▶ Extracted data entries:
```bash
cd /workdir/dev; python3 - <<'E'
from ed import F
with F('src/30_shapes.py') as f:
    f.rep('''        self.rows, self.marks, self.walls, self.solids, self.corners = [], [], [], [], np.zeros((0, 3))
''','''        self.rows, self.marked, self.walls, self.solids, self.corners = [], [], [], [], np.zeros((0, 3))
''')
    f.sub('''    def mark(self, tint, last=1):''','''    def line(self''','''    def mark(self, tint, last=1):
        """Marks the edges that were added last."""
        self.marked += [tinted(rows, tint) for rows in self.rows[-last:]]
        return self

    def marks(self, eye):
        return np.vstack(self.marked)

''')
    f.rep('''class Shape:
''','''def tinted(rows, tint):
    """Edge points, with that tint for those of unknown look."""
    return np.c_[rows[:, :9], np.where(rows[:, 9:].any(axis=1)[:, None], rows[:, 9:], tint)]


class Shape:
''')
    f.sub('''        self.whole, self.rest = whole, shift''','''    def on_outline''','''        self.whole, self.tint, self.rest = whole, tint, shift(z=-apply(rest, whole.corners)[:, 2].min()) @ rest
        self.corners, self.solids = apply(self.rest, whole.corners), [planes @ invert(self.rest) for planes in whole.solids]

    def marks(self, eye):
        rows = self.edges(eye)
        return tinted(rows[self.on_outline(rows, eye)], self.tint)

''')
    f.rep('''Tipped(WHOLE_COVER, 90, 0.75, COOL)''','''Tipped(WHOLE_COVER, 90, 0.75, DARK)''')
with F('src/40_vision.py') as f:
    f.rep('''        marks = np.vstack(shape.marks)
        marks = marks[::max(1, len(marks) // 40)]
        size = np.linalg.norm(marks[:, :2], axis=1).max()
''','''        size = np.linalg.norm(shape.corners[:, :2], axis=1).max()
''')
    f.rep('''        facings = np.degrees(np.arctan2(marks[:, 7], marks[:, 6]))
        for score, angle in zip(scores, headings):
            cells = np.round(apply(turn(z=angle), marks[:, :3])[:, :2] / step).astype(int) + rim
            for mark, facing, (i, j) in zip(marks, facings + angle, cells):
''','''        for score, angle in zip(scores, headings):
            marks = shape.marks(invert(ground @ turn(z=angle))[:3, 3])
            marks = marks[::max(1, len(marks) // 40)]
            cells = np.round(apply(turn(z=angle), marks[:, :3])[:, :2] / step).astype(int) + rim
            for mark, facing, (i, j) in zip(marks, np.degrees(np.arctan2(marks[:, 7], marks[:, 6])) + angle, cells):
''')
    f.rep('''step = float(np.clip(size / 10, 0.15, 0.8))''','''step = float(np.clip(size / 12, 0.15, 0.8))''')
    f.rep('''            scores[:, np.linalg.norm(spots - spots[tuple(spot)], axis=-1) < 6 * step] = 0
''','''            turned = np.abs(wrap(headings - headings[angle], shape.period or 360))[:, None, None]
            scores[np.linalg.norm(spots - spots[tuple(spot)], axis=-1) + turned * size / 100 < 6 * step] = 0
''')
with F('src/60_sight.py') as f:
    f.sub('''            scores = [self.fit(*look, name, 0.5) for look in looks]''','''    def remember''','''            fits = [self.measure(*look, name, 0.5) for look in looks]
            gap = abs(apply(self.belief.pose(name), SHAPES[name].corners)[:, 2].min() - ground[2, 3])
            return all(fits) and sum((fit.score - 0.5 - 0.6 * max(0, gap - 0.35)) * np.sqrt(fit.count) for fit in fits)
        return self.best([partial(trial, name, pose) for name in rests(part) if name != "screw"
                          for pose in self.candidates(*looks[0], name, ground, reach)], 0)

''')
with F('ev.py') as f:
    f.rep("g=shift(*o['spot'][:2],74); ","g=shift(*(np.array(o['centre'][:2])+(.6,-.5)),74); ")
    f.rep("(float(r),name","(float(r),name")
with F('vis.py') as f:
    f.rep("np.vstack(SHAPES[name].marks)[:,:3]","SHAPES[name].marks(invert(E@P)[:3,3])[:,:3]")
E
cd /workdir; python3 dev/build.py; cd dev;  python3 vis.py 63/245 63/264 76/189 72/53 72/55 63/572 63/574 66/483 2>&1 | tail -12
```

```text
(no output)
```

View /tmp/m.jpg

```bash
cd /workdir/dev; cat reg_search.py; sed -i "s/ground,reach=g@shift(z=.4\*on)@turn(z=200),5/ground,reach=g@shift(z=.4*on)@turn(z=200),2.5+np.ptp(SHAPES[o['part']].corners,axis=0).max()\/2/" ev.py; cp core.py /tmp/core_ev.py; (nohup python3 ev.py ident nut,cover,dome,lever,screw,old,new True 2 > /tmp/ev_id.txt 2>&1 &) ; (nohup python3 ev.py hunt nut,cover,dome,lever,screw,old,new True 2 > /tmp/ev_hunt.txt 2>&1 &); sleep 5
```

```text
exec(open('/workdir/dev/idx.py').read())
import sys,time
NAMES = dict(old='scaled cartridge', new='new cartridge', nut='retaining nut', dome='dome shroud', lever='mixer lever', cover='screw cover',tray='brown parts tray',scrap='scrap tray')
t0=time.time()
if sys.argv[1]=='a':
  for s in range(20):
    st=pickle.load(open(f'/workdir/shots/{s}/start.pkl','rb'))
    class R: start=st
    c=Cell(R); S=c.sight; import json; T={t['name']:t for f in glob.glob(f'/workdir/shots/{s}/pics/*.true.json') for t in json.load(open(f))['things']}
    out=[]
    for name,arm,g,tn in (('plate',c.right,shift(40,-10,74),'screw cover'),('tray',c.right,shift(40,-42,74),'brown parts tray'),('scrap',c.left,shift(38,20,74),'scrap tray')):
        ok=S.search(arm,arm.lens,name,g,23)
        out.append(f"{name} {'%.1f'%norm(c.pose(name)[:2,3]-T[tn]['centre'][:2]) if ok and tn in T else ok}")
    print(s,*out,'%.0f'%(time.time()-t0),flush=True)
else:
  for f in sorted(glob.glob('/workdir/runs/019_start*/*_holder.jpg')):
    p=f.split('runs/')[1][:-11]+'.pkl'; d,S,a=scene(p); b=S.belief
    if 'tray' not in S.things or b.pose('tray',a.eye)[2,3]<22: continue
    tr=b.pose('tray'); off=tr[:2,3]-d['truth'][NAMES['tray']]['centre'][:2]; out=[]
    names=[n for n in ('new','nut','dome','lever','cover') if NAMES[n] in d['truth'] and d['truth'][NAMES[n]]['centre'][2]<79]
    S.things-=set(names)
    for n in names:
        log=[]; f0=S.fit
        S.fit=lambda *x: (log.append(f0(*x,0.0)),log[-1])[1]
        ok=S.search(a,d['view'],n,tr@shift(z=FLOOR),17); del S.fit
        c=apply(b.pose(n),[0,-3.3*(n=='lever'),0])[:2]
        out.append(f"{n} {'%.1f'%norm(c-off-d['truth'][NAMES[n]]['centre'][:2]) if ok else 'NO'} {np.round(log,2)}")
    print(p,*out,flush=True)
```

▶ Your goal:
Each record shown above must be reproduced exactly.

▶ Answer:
```bash
cd /workdir/dev; python3 - <<'E'
from ed import F
with F('src/30_shapes.py') as f:
    f.rep('''        self.rows, self.marks, self.walls, self.solids, self.corners = [], [], [], [], np.zeros((0, 3))
''','''        self.rows, self.marked, self.walls, self.solids, self.corners = [], [], [], [], np.zeros((0, 3))
''')
    f.sub('''    def mark(self, tint, last=1):''','''    def line(self''','''    def mark(self, tint, last=1):
        """Marks the edges that were added last."""
        self.marked += [tinted(rows, tint) for rows in self.rows[-last:]]
        return self

    def marks(self, eye):
        return np.vstack(self.marked)

''')
    f.rep('''class Shape:
''','''def tinted(rows, tint):
    """Edge points, with that tint for those of unknown look."""
    return np.c_[rows[:, :9], np.where(rows[:, 9:].any(axis=1)[:, None], rows[:, 9:], tint)]


class Shape:
''')
    f.sub('''        self.whole, self.rest = whole, shift''','''    def on_outline''','''        self.whole, self.tint, self.rest = whole, tint, shift(z=-apply(rest, whole.corners)[:, 2].min()) @ rest
        self.corners, self.solids = apply(self.rest, whole.corners), [planes @ invert(self.rest) for planes in whole.solids]

    def marks(self, eye):
        rows = self.edges(eye)
        return tinted(rows[self.on_outline(rows, eye)], self.tint)

''')
    f.rep('''Tipped(WHOLE_COVER, 90, 0.75, COOL)''','''Tipped(WHOLE_COVER, 90, 0.75, DARK)''')
with F('src/40_vision.py') as f:
    f.rep('''        marks = np.vstack(shape.marks)
        marks = marks[::max(1, len(marks) // 40)]
        size = np.linalg.norm(marks[:, :2], axis=1).max()
''','''        size = np.linalg.norm(shape.corners[:, :2], axis=1).max()
''')
    f.rep('''        facings = np.degrees(np.arctan2(marks[:, 7], marks[:, 6]))
        for score, angle in zip(scores, headings):
            cells = np.round(apply(turn(z=angle), marks[:, :3])[:, :2] / step).astype(int) + rim
            for mark, facing, (i, j) in zip(marks, facings + angle, cells):
''','''        for score, angle in zip(scores, headings):
            marks = shape.marks(invert(ground @ turn(z=angle))[:3, 3])
            marks = marks[::max(1, len(marks) // 40)]
            cells = np.round(apply(turn(z=angle), marks[:, :3])[:, :2] / step).astype(int) + rim
            for mark, facing, (i, j) in zip(marks, np.degrees(np.arctan2(marks[:, 7], marks[:, 6])) + angle, cells):
''')
    f.rep('''step = float(np.clip(size / 10, 0.15, 0.8))''','''step = float(np.clip(size / 12, 0.15, 0.8))''')
    f.rep('''            scores[:, np.linalg.norm(spots - spots[tuple(spot)], axis=-1) < 6 * step] = 0
''','''            turned = np.abs(wrap(headings - headings[angle], shape.period or 360))[:, None, None]
            scores[np.linalg.norm(spots - spots[tuple(spot)], axis=-1) + turned * size / 100 < 6 * step] = 0
''')
with F('src/60_sight.py') as f:
    f.sub('''            scores = [self.fit(*look, name, 0.5) for look in looks]''','''    def remember''','''            fits = [self.measure(*look, name, 0.5) for look in looks]
            gap = abs(apply(self.belief.pose(name), SHAPES[name].corners)[:, 2].min() - ground[2, 3])
            return all(fits) and sum((fit.score - 0.5 - 0.6 * max(0, gap - 0.35)) * np.sqrt(fit.count) for fit in fits)
        return self.best([partial(trial, name, pose) for name in rests(part) if name != "screw"
                          for pose in self.candidates(*looks[0], name, ground, reach)], 0)

''')
with F('ev.py') as f:
    f.rep("g=shift(*o['spot'][:2],74); ","g=shift(*(np.array(o['centre'][:2])+(.6,-.5)),74); ")
    f.rep("(float(r),name","(float(r),name")
with F('vis.py') as f:
    f.rep("np.vstack(SHAPES[name].marks)[:,:3]","SHAPES[name].marks(invert(E@P)[:3,3])[:,:3]")
E
cd /workdir; python3 dev/build.py; cd dev;  python3 vis.py 63/245 63/264 76/189 72/53 72/55 63/572 63/574 66/483 2>&1 | tail -12
```

```text
(no output)
```

View /tmp/m.jpg

```bash
cd /workdir/dev; cat reg_search.py; sed -i "s/ground,reach=g@shift(z=.4\*on)@turn(z=200),5/ground,reach=g@shift(z=.4*on)@turn(z=200),2.5+np.ptp(SHAPES[o['part']].corners,axis=0).max()\/2/" ev.py; cp core.py /tmp/core_ev.py; (nohup python3 ev.py ident nut,cover,dome,lever,screw,old,new True 2 > /tmp/ev_id.txt 2>&1 &) ; (nohup python3 ev.py hunt nut,cover,dome,lever,screw,old,new True 2 > /tmp/ev_hunt.txt 2>&1 &); sleep 5
```

```text
exec(open('/workdir/dev/idx.py').read())
import sys,time
NAMES = dict(old='scaled cartridge', new='new cartridge', nut='retaining nut', dome='dome shroud', lever='mixer lever', cover='screw cover',tray='brown parts tray',scrap='scrap tray')
t0=time.time()
if sys.argv[1]=='a':
  for s in range(20):
    st=pickle.load(open(f'/workdir/shots/{s}/start.pkl','rb'))
    class R: start=st
    c=Cell(R); S=c.sight; import json; T={t['name']:t for f in glob.glob(f'/workdir/shots/{s}/pics/*.true.json') for t in json.load(open(f))['things']}
    out=[]
    for name,arm,g,tn in (('plate',c.right,shift(40,-10,74),'screw cover'),('tray',c.right,shift(40,-42,74),'brown parts tray'),('scrap',c.left,shift(38,20,74),'scrap tray')):
        ok=S.search(arm,arm.lens,name,g,23)
        out.append(f"{name} {'%.1f'%norm(c.pose(name)[:2,3]-T[tn]['centre'][:2]) if ok and tn in T else ok}")
    print(s,*out,'%.0f'%(time.time()-t0),flush=True)
else:
  for f in sorted(glob.glob('/workdir/runs/019_start*/*_holder.jpg')):
    p=f.split('runs/')[1][:-11]+'.pkl'; d,S,a=scene(p); b=S.belief
    if 'tray' not in S.things or b.pose('tray',a.eye)[2,3]<22: continue
    tr=b.pose('tray'); off=tr[:2,3]-d['truth'][NAMES['tray']]['centre'][:2]; out=[]
    names=[n for n in ('new','nut','dome','lever','cover') if NAMES[n] in d['truth'] and d['truth'][NAMES[n]]['centre'][2]<79]
    S.things-=set(names)
    for n in names:
        log=[]; f0=S.fit
        S.fit=lambda *x: (log.append(f0(*x,0.0)),log[-1])[1]
        ok=S.search(a,d['view'],n,tr@shift(z=FLOOR),17); del S.fit
        c=apply(b.pose(n),[0,-3.3*(n=='lever'),0])[:2]
        out.append(f"{n} {'%.1f'%norm(c-off-d['truth'][NAMES[n]]['centre'][:2]) if ok else 'NO'} {np.round(log,2)}")
    print(p,*out,flush=True)
```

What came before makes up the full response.